Hyaluronan is increased in sputum samples from influenza-positive COPD patients. Hyaluronan content in sputum from COPD patients was elevated in samples PCR-positive for influenza. Influenza status was determined by PCR, and samples stratified into three groups based on COPD disease state at time of sample collection: Stable (n = 29), Exacerbation (Exac.) (n = 20) and 2–6 weeks Post-Exacerbation (Post Exac.) (n = 28). Line indicates the median. * = p < 0.05 by Mann-Whitney U test. All Hyaluronan measurement was by ELISA.

Supplementary Fig. 2

Gating plan for isolation of lung cell populations by flow cytometry. To sort immune, epithelial, endothelial and lineage negative stromal cells by flow cytometry, whole lung was digested with collagenase and DNase then homogenised to single cell suspension. Viable cells were selected (a), and CD45+ immune cells collected (b). Of the CD45- cells, EpCam+ epithelial cells, CD31+ endothelial cells and CD31-EpCam- stromal cells were collected (c). Representative plots shown.

Supplementary Fig. 3

Cytokines in the airways after hyaluronidase treatment in influenza-infected mice. Mice were infected with influenza, then given a single dose of either PBS or hyaluronidase by intranasal inoculation on day 6. BAL fluid TNF (a), MCP-1 (b), IP-10 (c), IL-6 (d), IL-10 (e), KC (f), IFN-γ (g), MIP-1α (h), MIP-1β (i), MIG (j) or RANTES (k) content was determined in BAL samples by ELISA or CBA. Error bars represent mean ± SEM, n = 7–20 mice/group.

Supplementary Fig. 4

Cell numbers in the lung and airways after hyaluronidase treatment in influenza-infected mice.
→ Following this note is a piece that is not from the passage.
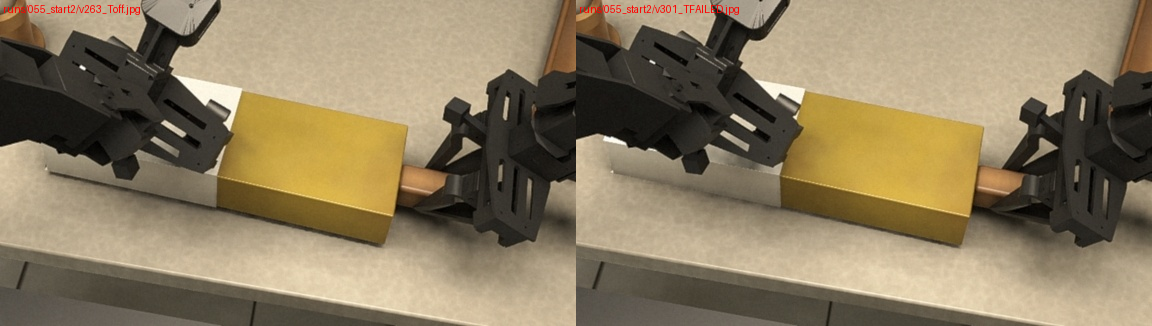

Mice were infected with influenza, then given a single dose of either PBS or hyaluronidase by intranasal inoculation on day 6. BAL cell number (a), lung cell number (b) and the number and proportion of CD8+ T cells (c), NKp46+ NK cells (d), F4/80-Ly6G+ neutrophils (e) and CD11c + SiglecF+ alveolar macrophages (f) was determined by flow cytometry. Error bars represent mean ± SEM, n = 7–20 mice/group. * = p < 0.05 by Mann-Whitney U test.